Рябов подсел к старичку на бревна. Тот спросил, кивнув на корабль, что стоял на стапелях, почти готовый к спуску:
— Царь там?
— Царь.
— Я и то слушаю — шумит. Ну, коли шумит, — царь. Должность его такая.
Посидели, помолчали. С лодей, с карбасов тащили на строящийся корабль пушки, порох в картузах, выточенные самим царем на Москве блоки, вытканные на Хамовном дворе на Москве же парусные полотна, канаты, спряденные на Канатном дворе в Белокаменной.
— Вишь, товару-то! — сказал плотник. — Сей поболее яхты-то! Истинно корабль!

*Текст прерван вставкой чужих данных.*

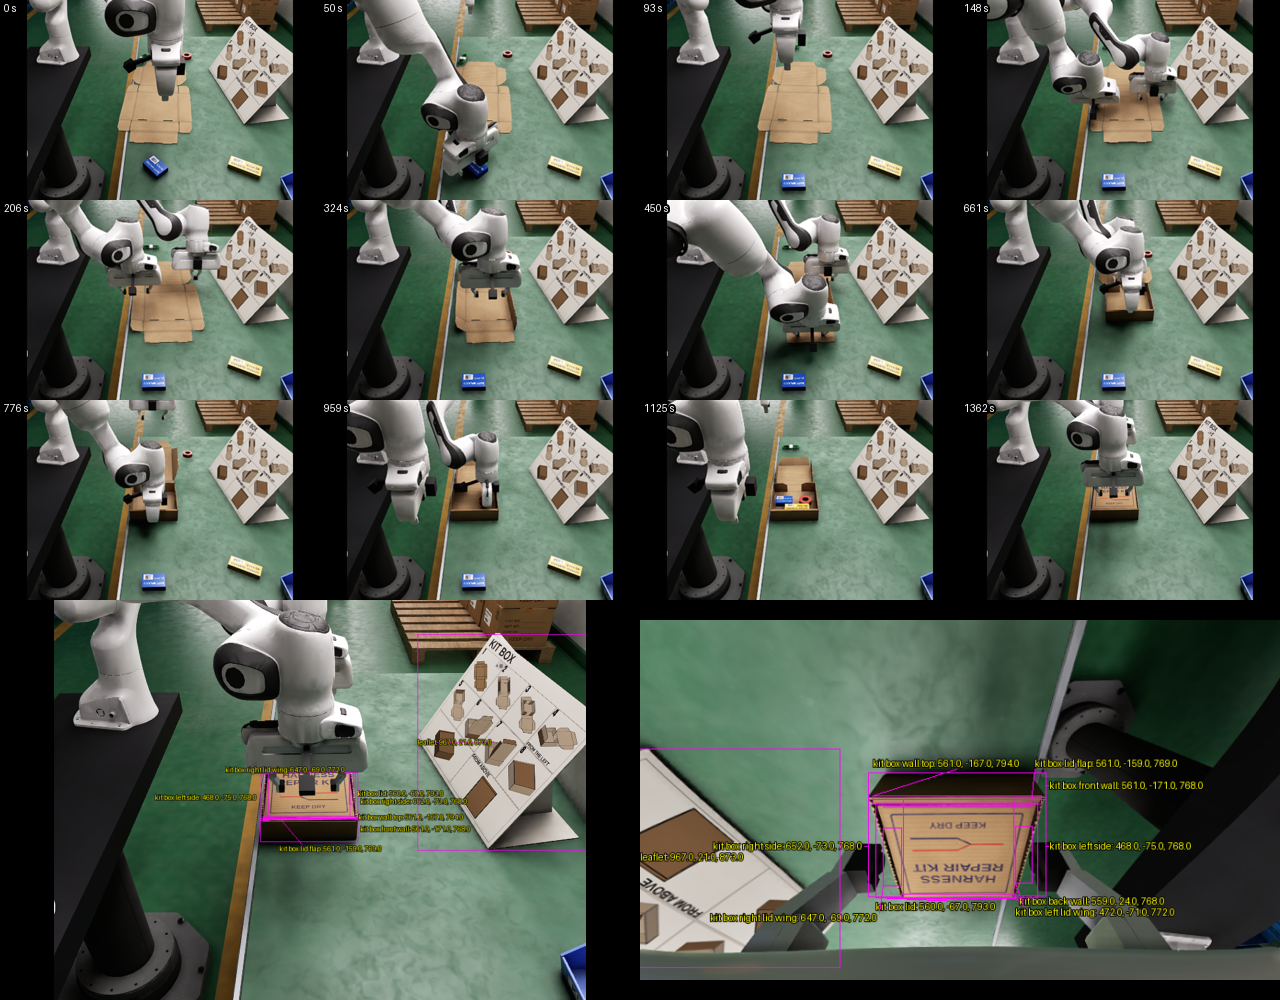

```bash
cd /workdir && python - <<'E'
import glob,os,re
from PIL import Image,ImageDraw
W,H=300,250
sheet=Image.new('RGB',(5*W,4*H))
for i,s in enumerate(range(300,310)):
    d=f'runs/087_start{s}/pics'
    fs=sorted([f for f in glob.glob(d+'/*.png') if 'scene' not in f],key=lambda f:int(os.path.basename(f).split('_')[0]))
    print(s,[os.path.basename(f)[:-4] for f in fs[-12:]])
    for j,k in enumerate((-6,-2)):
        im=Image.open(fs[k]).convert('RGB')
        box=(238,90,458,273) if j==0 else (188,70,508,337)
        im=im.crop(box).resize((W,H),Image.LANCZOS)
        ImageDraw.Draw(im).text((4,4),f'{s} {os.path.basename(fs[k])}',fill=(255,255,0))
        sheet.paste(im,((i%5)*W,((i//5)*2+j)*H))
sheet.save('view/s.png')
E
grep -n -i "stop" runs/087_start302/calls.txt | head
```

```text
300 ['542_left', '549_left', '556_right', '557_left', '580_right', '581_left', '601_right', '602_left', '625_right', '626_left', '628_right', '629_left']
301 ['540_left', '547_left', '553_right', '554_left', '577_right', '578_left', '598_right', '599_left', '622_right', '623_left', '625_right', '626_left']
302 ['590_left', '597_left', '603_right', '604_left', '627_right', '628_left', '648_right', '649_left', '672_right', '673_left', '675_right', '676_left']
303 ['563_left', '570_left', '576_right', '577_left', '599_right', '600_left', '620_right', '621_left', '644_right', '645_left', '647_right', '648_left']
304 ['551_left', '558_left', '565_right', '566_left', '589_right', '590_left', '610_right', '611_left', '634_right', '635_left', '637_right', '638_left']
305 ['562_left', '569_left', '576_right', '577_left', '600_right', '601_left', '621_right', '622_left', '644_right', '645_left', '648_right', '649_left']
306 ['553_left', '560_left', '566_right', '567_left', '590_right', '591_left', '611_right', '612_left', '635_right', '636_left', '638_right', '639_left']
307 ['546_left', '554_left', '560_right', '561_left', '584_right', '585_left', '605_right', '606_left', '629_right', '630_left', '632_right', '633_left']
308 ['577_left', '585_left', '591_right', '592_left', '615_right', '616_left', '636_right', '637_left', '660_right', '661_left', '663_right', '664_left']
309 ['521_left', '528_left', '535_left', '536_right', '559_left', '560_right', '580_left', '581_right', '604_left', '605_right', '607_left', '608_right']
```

Он попил воды из корца, спрятал ножичек, которым резал шаньгу, рассказал:
— Ждали мы ждали Николса да Яна о прошлом годе — нет мастеров. А лес лежит — тоже ждет хозяина, мастера. На диво лесины, одна к другой, словно бы жемчужины. На Лае-реке рублены, зимней рубки — ни кривулины, ни гнилости, ни свили. Уж такая корабельщина — лучше не бывает. Глядел я глядел — осмелел, да к самому воеводе — к Федору Матвеевичу. Так, дескать, и так, не сплавать ли мне в Лодьму, да не привести ли мне сюда достославного мастера Ивана Кононовича. Воевода наш вострепетал весь. «Да голубь мой, говорит, да вызволь из беды, говорит, нету Николса да Яна, а царь с меня спрашивает. Вези Кононыча, озолочу!» Ну, снарядился я морским обычаем, поднял парус и отправился. Отыскал Кононыча. Вишь, песочек здесь?
— Где?
— Да вот крыша над ним на столбушках наведена!
— Ну, вижу.
— Тут ему и рождение было, кораблю нашему. Уровнял Кононыч сей песок и стал на нем посошком своим план судну делать. Ширину корабля клал в треть длины. А высота трюма — половина ширины. На жерди рубежки нарезал и шпангоуты рассчитал. Шестнадцать ден считал. Дружок у него, мастер тоже — Кочнев-от, яхту строил «Святой Петр», не здесь, а подалее, на Вавчуге, у Баженина. Так они, мил человек, все советовались. То так прикинут, то эдак. И Баженин Федор с ними — помогал… А возле песка ихнего воевода приказал стражу поставить, солдатов с алебардами, чтобы кто чего не попортил. Сам с ними тоже все дни бывал…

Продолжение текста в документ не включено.